Mary Lou will have approximately $23,514.12 in her savings account when she is ready to enroll in college.

To calculate the amount of money Mary Lou will have in her savings account when she is ready to enroll in college, we can use the compound interest formula:

A = P(1 + r/n)^(nt)

Where:

A = the final amount

P = the principal amount (initial investment)
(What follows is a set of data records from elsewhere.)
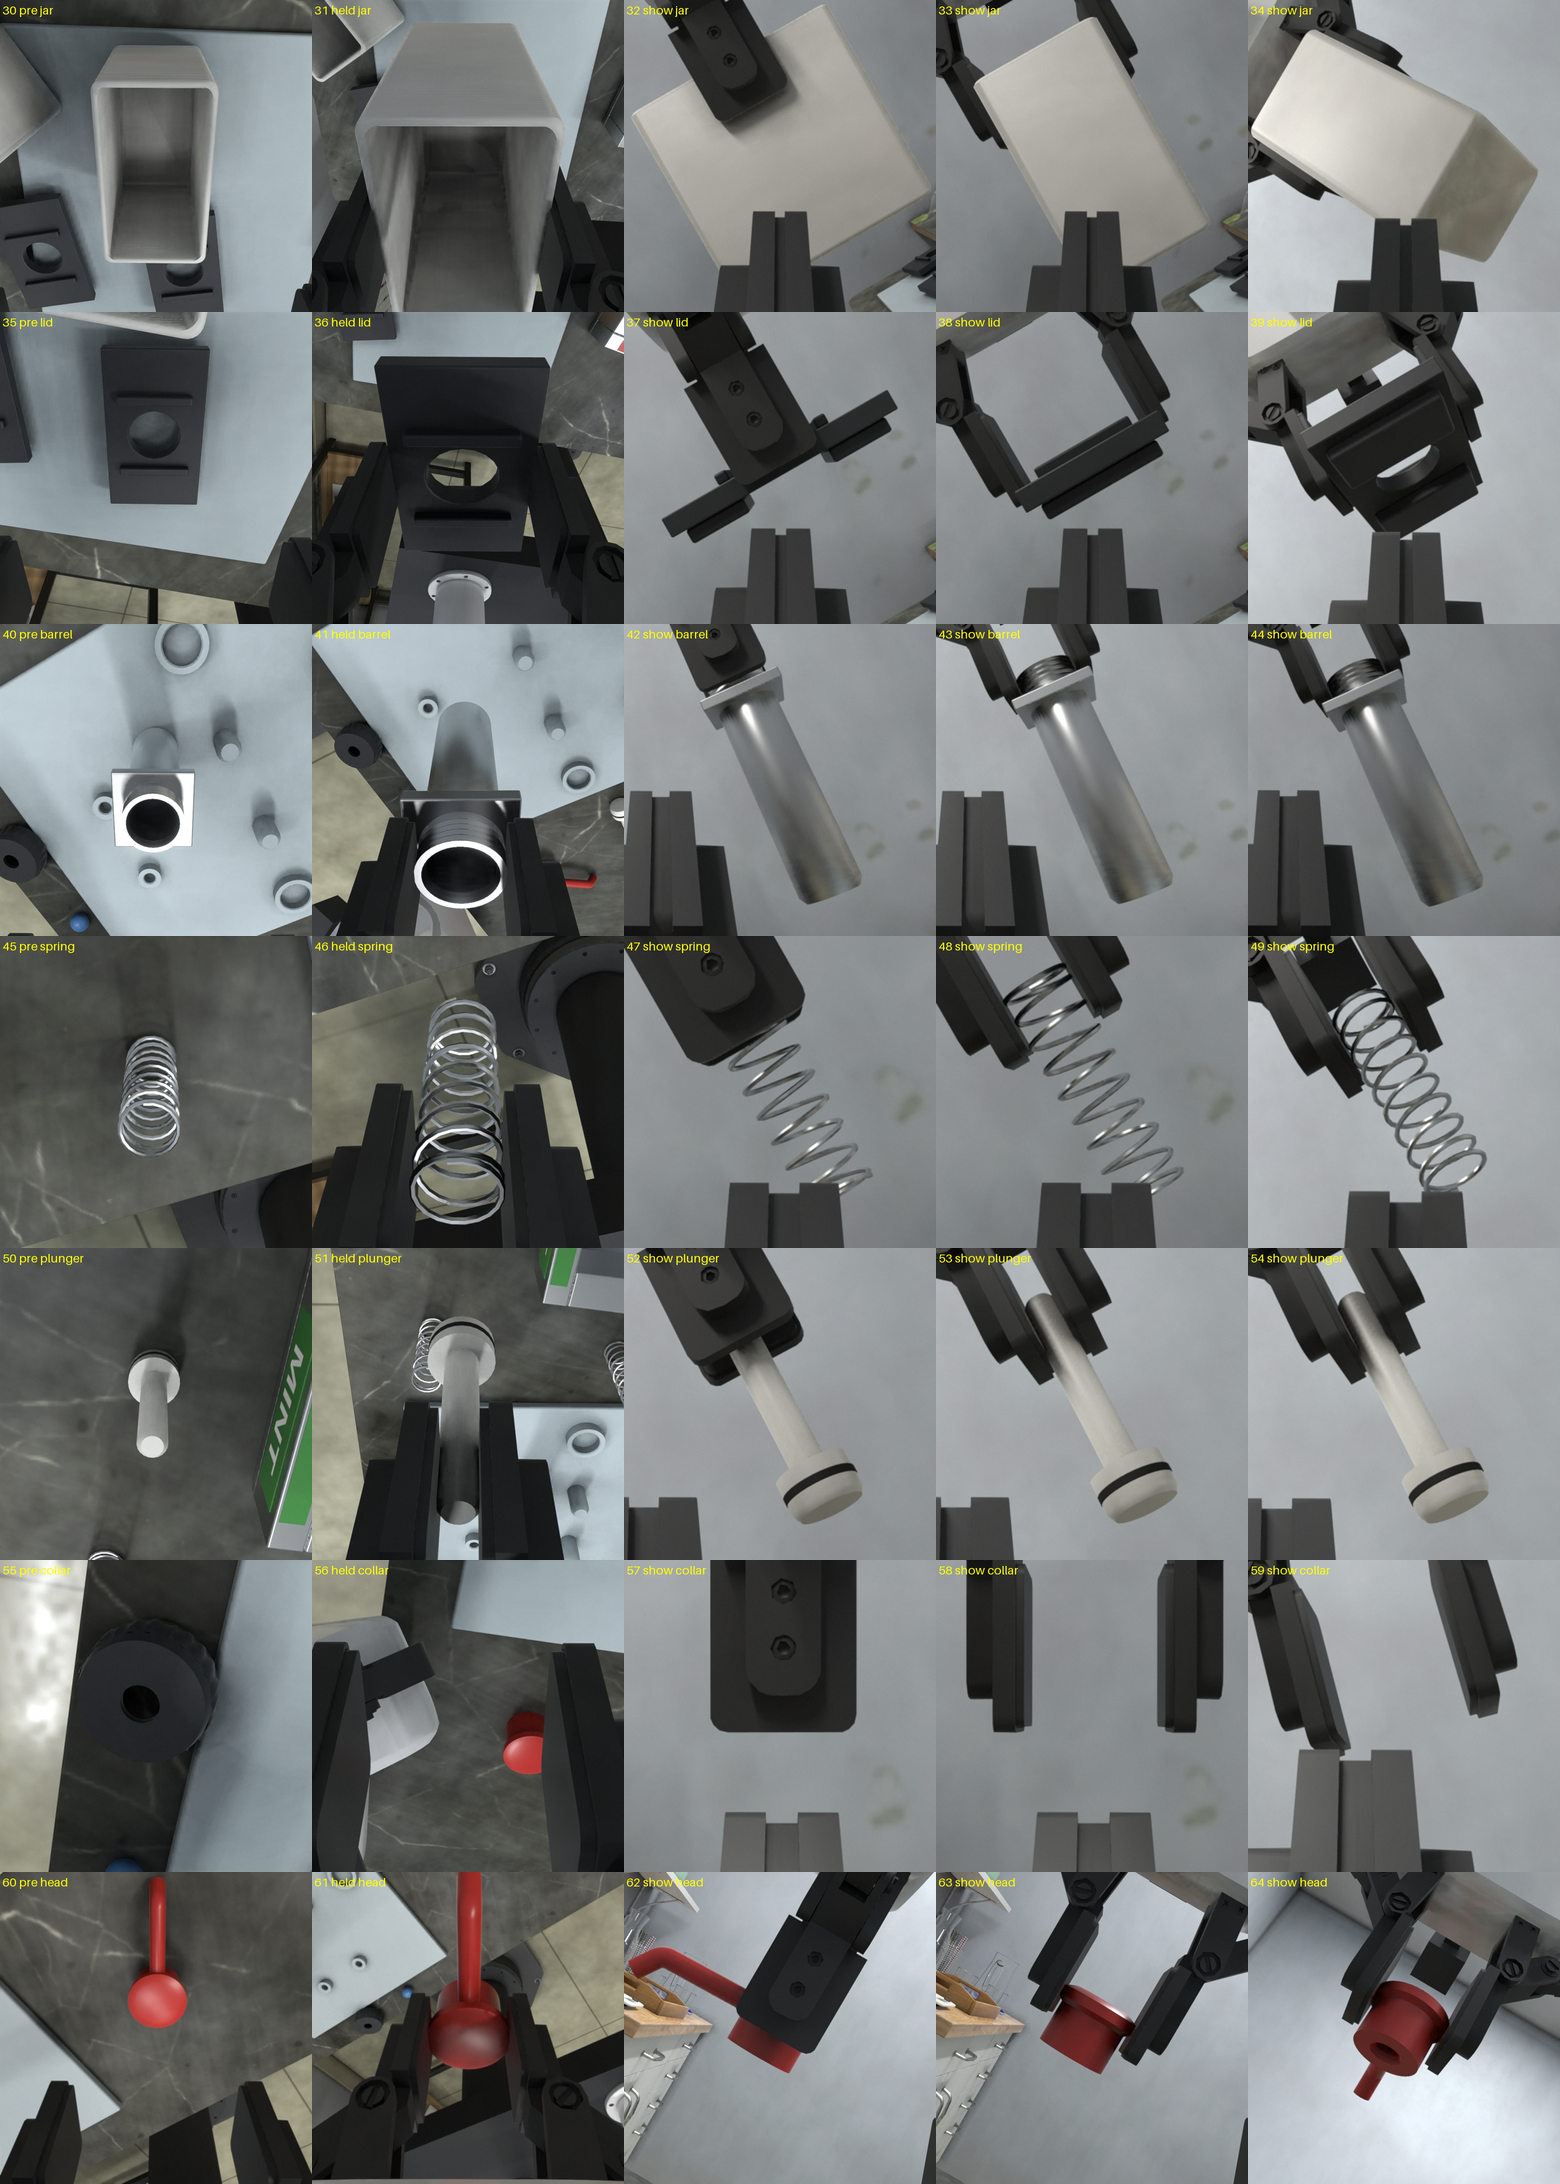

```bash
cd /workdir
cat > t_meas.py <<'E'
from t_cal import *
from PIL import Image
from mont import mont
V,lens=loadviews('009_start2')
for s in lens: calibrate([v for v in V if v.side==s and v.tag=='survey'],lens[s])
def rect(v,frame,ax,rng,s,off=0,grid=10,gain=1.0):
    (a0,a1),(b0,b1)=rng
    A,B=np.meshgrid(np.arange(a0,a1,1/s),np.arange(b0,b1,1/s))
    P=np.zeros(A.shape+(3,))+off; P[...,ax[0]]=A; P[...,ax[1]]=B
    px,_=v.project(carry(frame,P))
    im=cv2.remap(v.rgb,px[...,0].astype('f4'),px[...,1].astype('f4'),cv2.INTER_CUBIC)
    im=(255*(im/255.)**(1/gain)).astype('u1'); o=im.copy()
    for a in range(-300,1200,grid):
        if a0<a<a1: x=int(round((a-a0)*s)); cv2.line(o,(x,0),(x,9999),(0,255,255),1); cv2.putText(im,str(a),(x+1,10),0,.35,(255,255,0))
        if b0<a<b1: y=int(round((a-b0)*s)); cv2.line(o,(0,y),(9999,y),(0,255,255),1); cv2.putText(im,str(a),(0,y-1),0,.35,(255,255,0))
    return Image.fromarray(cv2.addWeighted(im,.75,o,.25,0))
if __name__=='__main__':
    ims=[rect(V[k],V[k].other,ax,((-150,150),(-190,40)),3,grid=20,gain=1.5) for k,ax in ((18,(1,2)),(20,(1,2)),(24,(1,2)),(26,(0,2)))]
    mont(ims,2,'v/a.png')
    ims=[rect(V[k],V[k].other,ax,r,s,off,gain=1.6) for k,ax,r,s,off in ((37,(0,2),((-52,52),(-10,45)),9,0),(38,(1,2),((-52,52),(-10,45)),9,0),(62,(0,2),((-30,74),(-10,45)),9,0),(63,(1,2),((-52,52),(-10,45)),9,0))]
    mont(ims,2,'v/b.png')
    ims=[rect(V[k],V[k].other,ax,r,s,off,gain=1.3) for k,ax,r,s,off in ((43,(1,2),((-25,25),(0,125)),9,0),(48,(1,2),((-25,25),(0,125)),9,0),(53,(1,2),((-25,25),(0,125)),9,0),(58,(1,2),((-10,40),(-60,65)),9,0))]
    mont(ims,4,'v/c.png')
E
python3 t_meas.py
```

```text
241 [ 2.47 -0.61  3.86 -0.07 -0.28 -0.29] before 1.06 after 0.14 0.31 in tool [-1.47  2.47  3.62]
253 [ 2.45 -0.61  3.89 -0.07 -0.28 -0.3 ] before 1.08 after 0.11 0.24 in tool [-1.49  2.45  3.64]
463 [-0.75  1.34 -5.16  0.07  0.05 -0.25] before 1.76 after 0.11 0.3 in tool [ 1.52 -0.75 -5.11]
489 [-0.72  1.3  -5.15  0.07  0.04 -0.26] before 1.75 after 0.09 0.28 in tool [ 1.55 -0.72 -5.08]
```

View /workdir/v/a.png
r = annual interest rate (as a decimal)

n = number of times interest is compounded per year

t = number of years

Given:

Principal amount (P) = $17,000

Annual interest rate (r) = 3.5% or 0.035

Compounded semiannually, so the interest is compounded twice per year (n = 2)

Number of years (t) = 9

Plugging in these values into the formula, we have:

A = 17000(1 + 0.035/2)^(2*9)

Calculating the exponent first:

A = 17000(1 + 0.0175)^(18)

Now, calculate the inside of the parentheses:

A = 17000(1.0175)^(18)

Using a calculator or a computer program, we can evaluate the expression inside the parentheses:

A ≈ 17000(1.3850653125)

Finally, multiply the principal amount by the evaluated expression to find the final amount:

A ≈ $23,514.12

Therefore, Mary Lou will have approximately $23,514.12 in her savings account when she is ready to enroll in college.